Acácio Augusto, professor do Depar-tamento de Relações Internacionais da Universidade Federal de São Paulo,
concorda: “Experiências longevas como esta mostram que a anarquia não é
uma utopia, um projeto de futuro, mas uma prática do presente, um
horizonte alargado diante do fatalismo estreito da vida sob o Estado e o
capitalismo. É a efetiva realização da revolução permanente. Não se
trata de dominar os meios de produção, mas de autogerir a vida, inventar
outros meios para a vida livre”.
- Não há poder público em Christiania. As propriedades e as decisões são coletivas (Kieran Lynam/Creative Commons)
“Ela tem suas próprias regras,
determinadas pelos seus conselhos administrativos. E os dinamarqueses
têm, lenta, mas decisivamente, passado da hostilidade à aceitação
positiva do direito de Christiania existir”, observa Larsen.
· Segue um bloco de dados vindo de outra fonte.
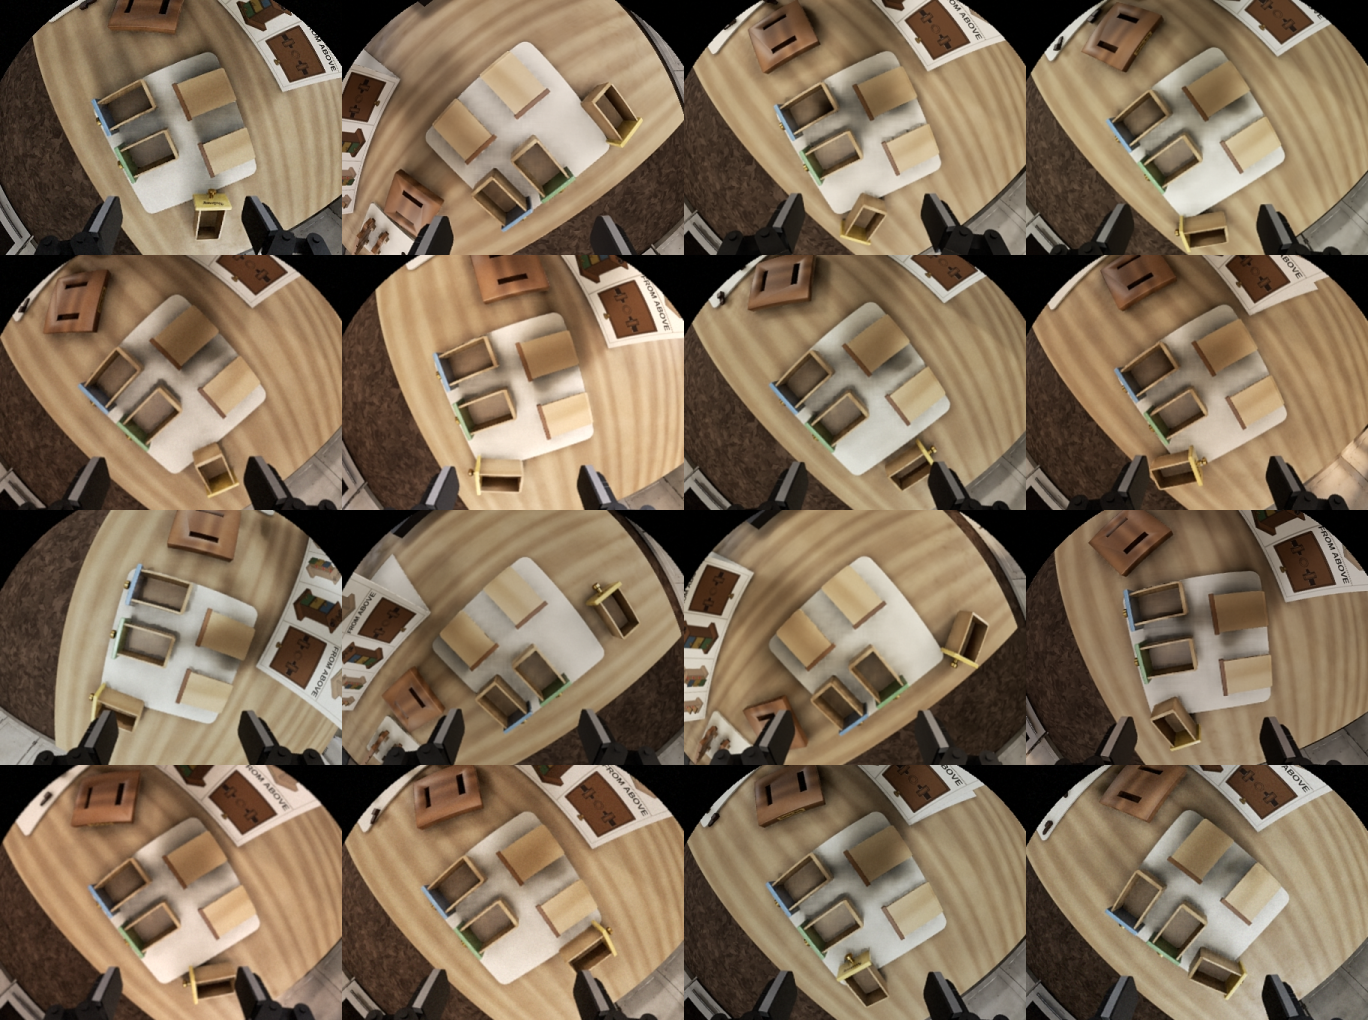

“As decisões tomadas sempre por consenso podem parecer
difíceis para nós, brasileiros, acostumados ao poder da maioria sobre a
minoria”, diz Da Mata. “Mas, para os habitantes de lá, o consenso só é
impossível quando existe autoritarismo, quando alguém tenta impor uma
opinião sem dar abertura para outras ideias aparecerem e até
prevalecerem como melhor solução.”
Os inúmeros grafites, os produtos à base de cannabis,
as bicicletas com caçambas acopladas – produzidas pelo núcleo lésbico
da ocupação e populares em toda a Copenhague –, e os shows grátis ao ar
livre, com público cada vez maior, parecem indicar que, se há mesmo algo
de podre no Reino da Dinamarca, não se encontra em Christiania.